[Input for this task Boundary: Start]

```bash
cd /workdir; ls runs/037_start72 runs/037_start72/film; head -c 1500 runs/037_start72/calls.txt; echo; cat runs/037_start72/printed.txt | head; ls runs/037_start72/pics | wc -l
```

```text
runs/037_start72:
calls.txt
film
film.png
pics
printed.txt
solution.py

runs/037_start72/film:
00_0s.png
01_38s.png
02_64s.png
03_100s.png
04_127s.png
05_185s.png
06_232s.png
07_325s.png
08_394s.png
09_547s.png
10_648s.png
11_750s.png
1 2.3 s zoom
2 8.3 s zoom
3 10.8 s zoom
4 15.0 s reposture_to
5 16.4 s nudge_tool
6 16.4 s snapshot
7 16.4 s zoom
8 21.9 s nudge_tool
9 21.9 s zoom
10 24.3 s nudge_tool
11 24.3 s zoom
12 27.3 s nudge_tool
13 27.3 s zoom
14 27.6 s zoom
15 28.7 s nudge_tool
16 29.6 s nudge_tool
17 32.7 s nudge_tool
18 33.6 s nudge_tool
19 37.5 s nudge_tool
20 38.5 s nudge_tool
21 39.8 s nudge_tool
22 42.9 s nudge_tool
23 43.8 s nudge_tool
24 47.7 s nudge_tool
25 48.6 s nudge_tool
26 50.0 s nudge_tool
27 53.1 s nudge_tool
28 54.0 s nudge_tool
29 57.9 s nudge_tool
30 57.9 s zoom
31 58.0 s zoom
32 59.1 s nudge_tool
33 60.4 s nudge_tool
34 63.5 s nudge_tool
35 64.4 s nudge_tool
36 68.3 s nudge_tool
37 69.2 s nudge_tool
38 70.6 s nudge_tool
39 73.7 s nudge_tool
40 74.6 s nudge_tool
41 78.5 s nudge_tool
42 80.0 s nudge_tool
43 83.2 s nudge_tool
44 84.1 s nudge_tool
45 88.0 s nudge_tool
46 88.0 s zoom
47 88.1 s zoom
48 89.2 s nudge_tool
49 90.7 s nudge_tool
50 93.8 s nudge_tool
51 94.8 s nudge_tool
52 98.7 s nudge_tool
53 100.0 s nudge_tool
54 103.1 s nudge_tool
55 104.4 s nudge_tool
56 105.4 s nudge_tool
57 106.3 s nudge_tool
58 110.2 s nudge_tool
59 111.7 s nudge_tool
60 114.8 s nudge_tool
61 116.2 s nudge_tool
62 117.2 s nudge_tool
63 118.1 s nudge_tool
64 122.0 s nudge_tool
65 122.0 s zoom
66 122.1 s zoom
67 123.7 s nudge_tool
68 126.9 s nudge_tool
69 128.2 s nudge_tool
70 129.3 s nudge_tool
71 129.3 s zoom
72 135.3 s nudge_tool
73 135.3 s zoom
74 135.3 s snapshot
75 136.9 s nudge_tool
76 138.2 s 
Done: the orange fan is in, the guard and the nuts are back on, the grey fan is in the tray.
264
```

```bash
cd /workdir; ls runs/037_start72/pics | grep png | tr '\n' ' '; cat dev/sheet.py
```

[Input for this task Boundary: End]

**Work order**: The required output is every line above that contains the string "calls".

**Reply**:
cd /workdir; ls runs/037_start72 runs/037_start72/film; head -c 1500 runs/037_start72/calls.txt; echo; cat runs/037_start72/printed.txt | head; ls runs/037_start72/pics | wc -l
calls.txt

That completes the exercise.